Besides the MEMORY storage engine, what are my options to load a 100 MiB table into the memory?
A table with 800k rows shouldn't be any problem to mysql, no matter what storage engine you are using. With a size of 100 MB the full table (data and keys) should live in memory (mysql key cache, OS file cache, or propably in both).
First you check the indices. In most cases, optimizing the indices gives you the best performance boost. Never do anything else, unless you are pretty sure they are in shape. Invoke the queries using EXPLAIN and watch for cases where no or the wrong index is used. This should be done with real world data and not on a server with test data.
After you optimized your indices the queries should finish by a fraction of a second. If the queries are still too slow then just try to avoid running them by using a cache in your application (memcached, etc.). Given that the data in the table never changes there shouldn't be any problems with old cache data etc.

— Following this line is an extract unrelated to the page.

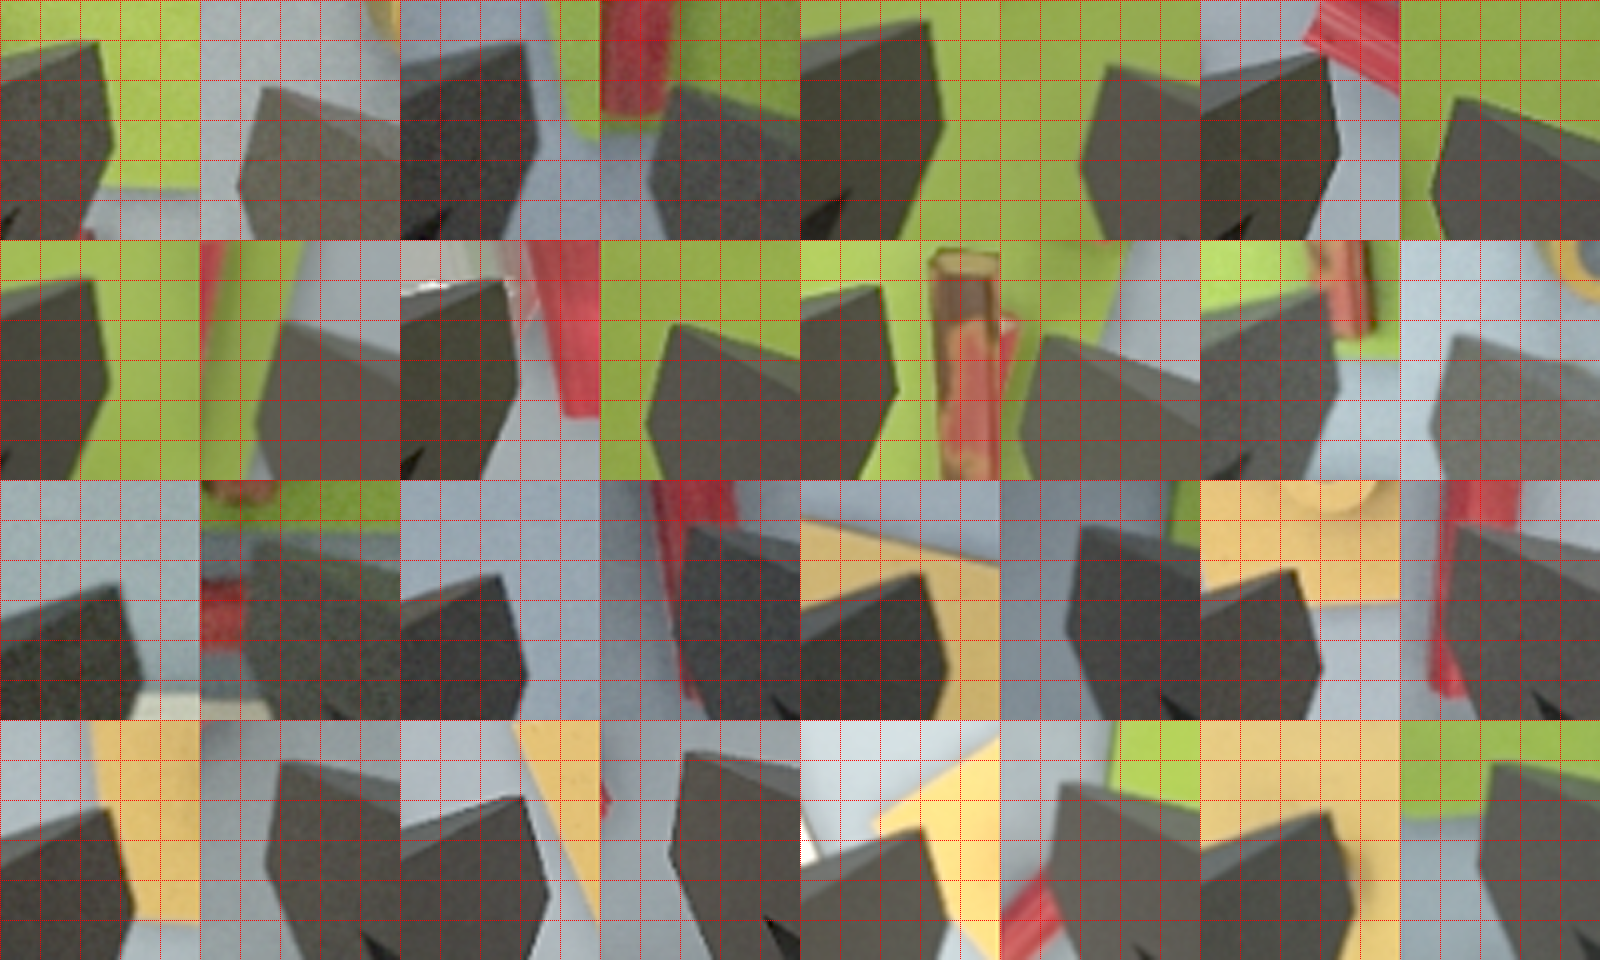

Assuming the data rarely changes, you could potentially boost the performance of queries significantly using MySql query caching.
If your table is queried a lot it's probably already cached at the operating system level, depending on how much memory is in your server.
MyISAM also allows for preloading MyISAM table indices into memory using a mechanism called the MyISAM Key Cache. After you've created a key cache you can load an index into the cache using the CACHE INDEX or LOAD INDEX syntax.
I assume that you've analyzed your table and queries and optimized your indices after the actual queries? Otherwise that's really something you should do before attempting to store the entire table in memory.
If you have enough memory allocated for Mysql's use - in the Innodb buffer pool, or for use by MyIsam, you can read the database into memory (just a 'SELECT * from tablename') and if there's no reason to remove it, it stays there.
You also get better key use, as the MEMORY table only does hash-bashed keys, rather than full btree access, which for smaller, non-unique keys might be fats enough, or not so much with such a large table.
As usual, the best thing to do it to benchmark it.
Another idea is, if you are using v5.1, to use an ARCHIVE table type, which can be compressed, and may also speed access to the contents, if they are easily compressible. This swaps the CPU time to de-compress for IO/memory access.
If the data never changes you could easily duplicate the table over several database servers.
This way you could offload some queries to a different server, gaining some extra breathing room for the main server.
The speed improvement depends on the current database load, there will be no improvement if your database load is very low.
PS:
You are aware that MEMORY tables forget their contents when the database restarts!